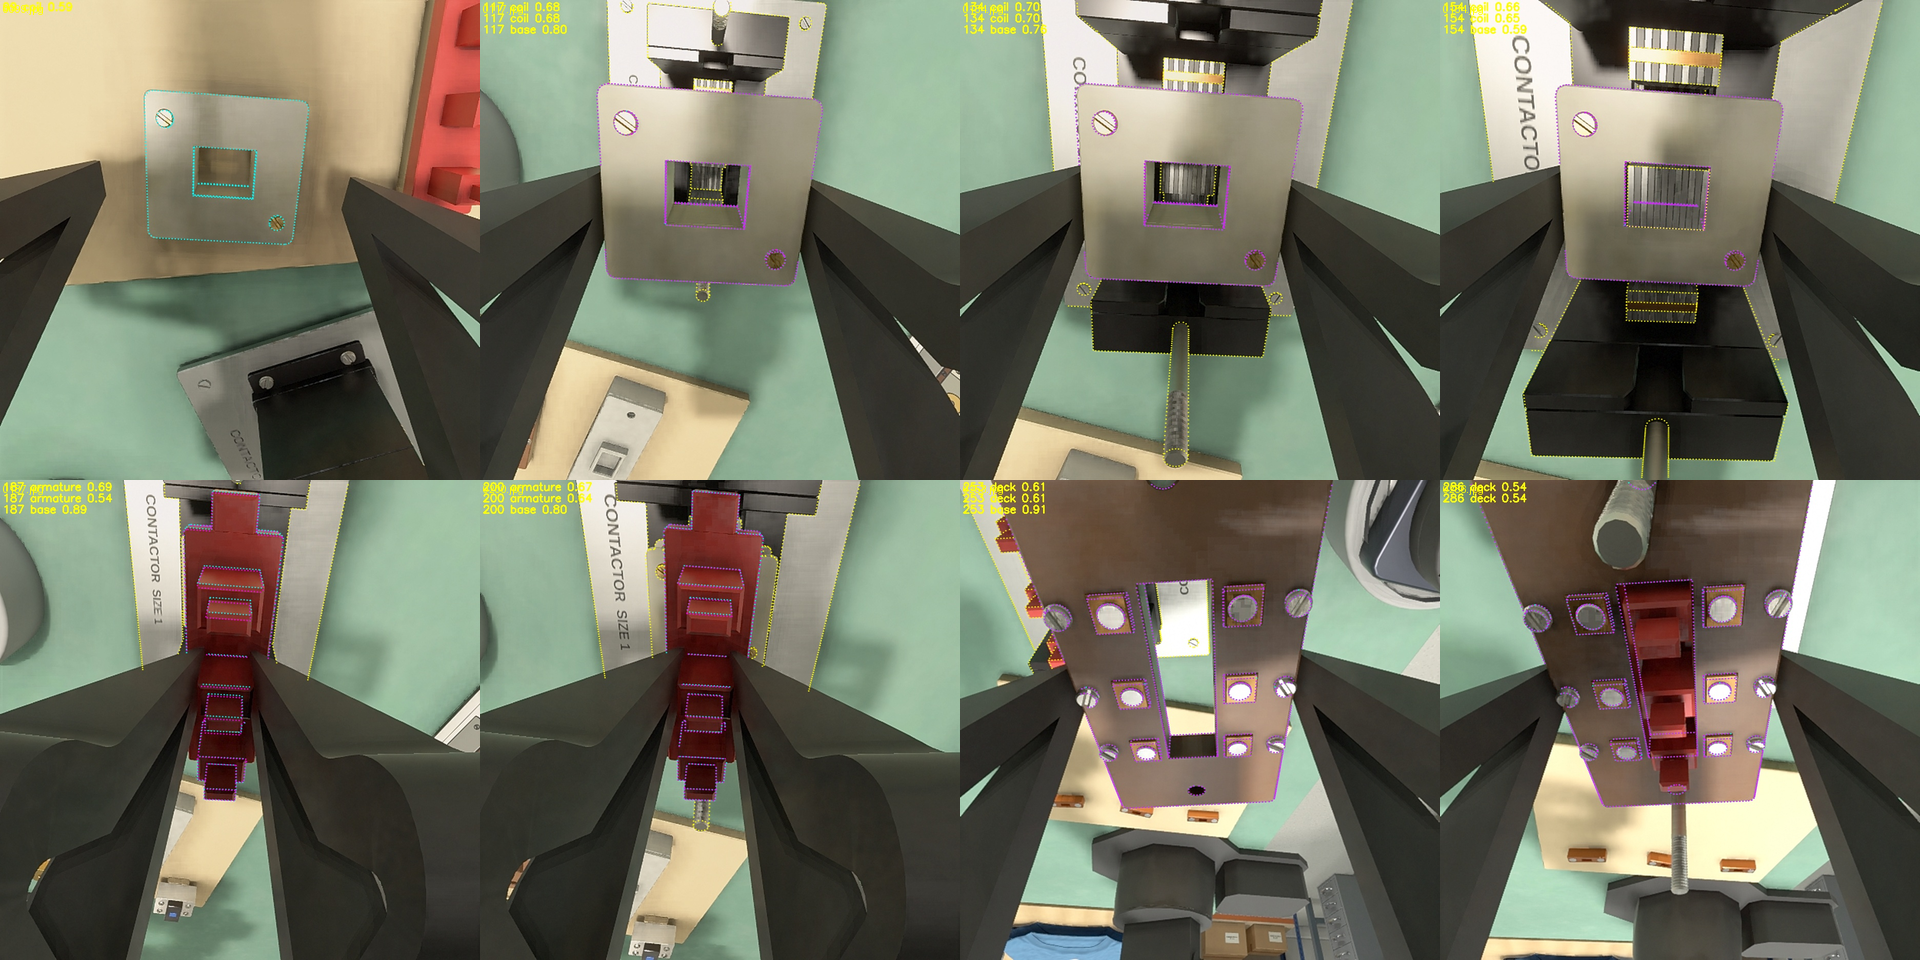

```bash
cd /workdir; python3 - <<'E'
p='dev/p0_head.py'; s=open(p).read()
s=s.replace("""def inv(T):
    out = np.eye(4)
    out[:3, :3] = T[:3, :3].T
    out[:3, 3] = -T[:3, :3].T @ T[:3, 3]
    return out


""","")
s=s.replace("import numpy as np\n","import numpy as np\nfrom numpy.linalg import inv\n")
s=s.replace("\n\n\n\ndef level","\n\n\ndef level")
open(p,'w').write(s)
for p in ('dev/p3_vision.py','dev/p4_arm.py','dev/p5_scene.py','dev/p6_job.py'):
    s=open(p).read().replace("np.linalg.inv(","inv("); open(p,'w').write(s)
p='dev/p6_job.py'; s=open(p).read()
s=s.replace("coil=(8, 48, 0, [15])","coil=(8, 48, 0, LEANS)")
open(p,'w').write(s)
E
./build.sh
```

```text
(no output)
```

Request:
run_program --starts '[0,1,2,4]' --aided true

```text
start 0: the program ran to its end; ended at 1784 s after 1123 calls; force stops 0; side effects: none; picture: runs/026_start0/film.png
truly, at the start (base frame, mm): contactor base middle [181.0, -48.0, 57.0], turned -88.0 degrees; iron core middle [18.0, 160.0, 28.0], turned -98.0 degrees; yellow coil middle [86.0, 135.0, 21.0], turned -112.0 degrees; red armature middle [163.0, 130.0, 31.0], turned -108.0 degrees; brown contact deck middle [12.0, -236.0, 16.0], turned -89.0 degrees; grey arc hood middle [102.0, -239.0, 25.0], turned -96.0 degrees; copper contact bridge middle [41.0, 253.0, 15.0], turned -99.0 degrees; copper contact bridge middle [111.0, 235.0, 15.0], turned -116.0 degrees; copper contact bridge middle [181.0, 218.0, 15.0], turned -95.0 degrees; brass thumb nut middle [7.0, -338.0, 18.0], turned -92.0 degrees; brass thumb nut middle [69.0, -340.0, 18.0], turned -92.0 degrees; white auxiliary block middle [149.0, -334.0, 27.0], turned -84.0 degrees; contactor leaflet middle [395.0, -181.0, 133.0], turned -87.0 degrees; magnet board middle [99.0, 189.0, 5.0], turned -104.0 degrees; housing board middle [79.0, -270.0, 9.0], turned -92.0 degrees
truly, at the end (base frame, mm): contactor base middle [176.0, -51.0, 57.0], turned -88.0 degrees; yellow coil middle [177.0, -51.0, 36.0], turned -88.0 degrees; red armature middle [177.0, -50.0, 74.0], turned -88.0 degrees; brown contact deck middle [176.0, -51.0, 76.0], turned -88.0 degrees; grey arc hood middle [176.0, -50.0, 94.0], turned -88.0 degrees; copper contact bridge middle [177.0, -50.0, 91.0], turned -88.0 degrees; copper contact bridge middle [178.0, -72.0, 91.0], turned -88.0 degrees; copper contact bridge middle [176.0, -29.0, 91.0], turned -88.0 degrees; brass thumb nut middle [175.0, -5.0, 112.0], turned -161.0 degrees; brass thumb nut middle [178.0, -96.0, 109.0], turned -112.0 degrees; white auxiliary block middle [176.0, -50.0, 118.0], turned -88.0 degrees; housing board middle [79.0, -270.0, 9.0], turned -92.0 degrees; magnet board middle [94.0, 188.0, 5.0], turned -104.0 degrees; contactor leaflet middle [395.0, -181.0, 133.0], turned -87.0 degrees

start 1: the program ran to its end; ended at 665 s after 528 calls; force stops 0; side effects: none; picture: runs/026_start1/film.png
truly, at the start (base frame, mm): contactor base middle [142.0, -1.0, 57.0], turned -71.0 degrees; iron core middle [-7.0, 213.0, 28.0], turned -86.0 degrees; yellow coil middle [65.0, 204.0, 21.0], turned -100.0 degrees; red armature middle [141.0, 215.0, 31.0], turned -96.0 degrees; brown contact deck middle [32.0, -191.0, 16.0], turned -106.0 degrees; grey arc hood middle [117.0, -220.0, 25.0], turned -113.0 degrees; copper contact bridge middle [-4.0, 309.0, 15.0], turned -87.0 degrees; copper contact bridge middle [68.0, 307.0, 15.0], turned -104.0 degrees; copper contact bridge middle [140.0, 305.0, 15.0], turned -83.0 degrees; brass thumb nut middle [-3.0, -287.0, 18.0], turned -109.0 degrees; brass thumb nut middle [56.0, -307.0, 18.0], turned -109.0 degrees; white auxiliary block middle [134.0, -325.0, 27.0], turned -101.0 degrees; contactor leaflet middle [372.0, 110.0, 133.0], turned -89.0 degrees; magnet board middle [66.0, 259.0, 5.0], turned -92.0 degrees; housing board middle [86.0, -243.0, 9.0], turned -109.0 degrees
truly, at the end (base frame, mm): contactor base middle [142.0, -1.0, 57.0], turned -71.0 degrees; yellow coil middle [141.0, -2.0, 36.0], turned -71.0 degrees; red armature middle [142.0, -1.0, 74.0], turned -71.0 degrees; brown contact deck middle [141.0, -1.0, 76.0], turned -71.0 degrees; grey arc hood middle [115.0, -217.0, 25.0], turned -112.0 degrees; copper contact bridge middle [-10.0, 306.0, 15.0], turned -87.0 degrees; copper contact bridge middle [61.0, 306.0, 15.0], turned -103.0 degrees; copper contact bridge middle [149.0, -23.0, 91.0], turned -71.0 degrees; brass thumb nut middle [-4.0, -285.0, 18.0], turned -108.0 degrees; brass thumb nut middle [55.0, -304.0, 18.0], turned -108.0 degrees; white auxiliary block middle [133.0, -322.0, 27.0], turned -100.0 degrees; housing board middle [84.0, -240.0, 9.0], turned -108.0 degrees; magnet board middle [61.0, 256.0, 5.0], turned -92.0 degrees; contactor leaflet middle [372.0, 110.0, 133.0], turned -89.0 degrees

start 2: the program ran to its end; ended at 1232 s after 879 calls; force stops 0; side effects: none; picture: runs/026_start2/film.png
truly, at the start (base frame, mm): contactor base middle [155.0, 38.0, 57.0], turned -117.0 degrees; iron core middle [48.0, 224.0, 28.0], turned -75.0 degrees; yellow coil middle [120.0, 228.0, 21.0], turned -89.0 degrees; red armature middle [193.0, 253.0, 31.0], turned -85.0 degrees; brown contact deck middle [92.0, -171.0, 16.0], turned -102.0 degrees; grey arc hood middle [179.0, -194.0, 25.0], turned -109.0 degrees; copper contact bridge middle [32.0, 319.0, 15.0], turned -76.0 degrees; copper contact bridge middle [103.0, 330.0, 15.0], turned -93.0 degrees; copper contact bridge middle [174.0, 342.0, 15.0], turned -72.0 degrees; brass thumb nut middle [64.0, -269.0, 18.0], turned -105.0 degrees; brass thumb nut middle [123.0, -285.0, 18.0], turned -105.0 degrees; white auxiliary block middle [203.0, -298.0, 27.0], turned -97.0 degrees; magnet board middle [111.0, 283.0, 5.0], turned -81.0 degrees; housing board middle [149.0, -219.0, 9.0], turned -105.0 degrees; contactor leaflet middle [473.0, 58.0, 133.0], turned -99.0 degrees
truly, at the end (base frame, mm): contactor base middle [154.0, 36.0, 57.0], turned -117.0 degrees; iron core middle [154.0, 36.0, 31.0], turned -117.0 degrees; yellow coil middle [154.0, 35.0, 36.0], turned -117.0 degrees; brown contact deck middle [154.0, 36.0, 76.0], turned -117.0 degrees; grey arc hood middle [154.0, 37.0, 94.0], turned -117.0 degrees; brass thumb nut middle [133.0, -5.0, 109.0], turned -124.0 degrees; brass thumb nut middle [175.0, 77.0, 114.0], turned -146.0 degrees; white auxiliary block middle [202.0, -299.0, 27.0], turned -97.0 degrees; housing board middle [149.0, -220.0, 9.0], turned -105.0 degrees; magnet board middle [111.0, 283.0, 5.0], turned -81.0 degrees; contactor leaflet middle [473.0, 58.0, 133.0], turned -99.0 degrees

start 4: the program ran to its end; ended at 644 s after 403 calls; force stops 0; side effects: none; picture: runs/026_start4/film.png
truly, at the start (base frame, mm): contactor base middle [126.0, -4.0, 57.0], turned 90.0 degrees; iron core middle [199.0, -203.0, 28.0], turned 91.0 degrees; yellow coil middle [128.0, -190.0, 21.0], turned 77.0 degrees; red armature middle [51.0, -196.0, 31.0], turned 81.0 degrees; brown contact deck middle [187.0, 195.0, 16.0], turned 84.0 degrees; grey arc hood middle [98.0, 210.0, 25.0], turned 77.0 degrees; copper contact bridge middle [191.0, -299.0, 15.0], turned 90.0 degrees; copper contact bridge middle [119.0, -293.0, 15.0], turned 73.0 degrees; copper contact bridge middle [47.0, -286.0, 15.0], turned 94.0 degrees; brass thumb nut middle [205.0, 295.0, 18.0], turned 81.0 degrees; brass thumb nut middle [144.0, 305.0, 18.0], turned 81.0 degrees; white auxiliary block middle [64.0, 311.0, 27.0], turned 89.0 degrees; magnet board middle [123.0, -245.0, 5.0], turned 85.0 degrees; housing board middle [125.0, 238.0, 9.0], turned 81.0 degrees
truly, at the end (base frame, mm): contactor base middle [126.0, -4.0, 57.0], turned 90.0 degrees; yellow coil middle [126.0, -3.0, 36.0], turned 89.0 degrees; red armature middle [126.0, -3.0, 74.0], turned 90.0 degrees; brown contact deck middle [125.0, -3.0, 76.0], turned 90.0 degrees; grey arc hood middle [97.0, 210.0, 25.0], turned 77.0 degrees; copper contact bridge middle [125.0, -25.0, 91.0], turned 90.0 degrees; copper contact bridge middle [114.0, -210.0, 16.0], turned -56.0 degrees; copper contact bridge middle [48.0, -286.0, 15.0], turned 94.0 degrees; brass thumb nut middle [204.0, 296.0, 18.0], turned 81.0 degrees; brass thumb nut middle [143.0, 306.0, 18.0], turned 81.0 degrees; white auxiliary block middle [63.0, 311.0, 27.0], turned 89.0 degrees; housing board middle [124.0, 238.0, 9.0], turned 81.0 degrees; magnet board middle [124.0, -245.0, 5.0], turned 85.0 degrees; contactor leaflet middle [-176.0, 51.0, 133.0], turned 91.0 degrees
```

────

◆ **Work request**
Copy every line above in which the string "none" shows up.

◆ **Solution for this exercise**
start 0: the program ran to its end; ended at 1784 s after 1123 calls; force stops 0; side effects: none; picture: runs/026_start0/film.png
start 1: the program ran to its end; ended at 665 s after 528 calls; force stops 0; side effects: none; picture: runs/026_start1/film.png
start 2: the program ran to its end; ended at 1232 s after 879 calls; force stops 0; side effects: none; picture: runs/026_start2/film.png
start 4: the program ran to its end; ended at 644 s after 403 calls; force stops 0; side effects: none; picture: runs/026_start4/film.png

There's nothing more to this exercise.